Sunday, June 09, 2013

Open

 
Chinese Cemetery
Photo by Gillian Cornwall
Victoria, BC  c. March 2013

Sometimes our greatest strength
rises from the ashes
of our vulnerability.

Today, I have two examples of vulnerability. The first is vulnerability without choice and anyone who lives in Victoria, BC is likely to experience this if they walk down Cook Street in the late spring or early summer. I hope you find it entertaining:

Dear Crow God,

I humbly request that you ask your disciples to stop flying at my head. My hair is not nesting material and what the hell would I want with a crow baby? Rest assured, very few humans, as twisted and cruel as we can be, have use for a crow baby!
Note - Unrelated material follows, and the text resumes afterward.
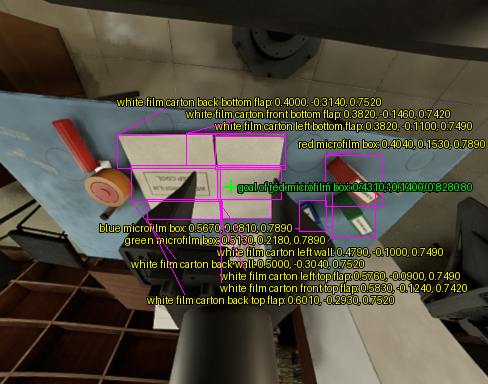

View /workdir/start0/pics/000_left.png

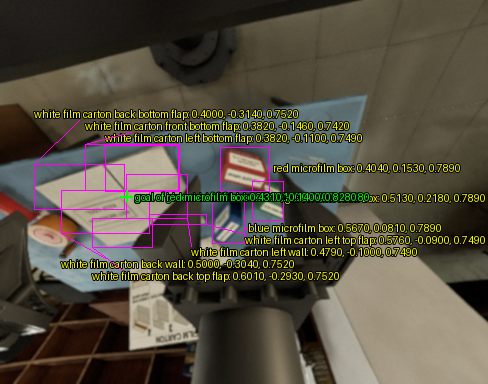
My understanding is that your kind are not even good eating. The only time you may have heard us speak of this is purely idiomatically:

          1. Eating Crow: Humiliation by admitting wrongness or having been proven wrong after taking a strong position 

I would imagine that actually consuming one of your kind would be, well, foul. (Yes, I really did make that pun.)

To return to my original request, please inform your ilk that, while I am renowned for my good nature and sense of humour, there is nothing sporting nor dignified about running down the street willy-nilly, gesticulating in panicked madness, terrified at the prospect of having my eyes plucked from their sockets by your kin.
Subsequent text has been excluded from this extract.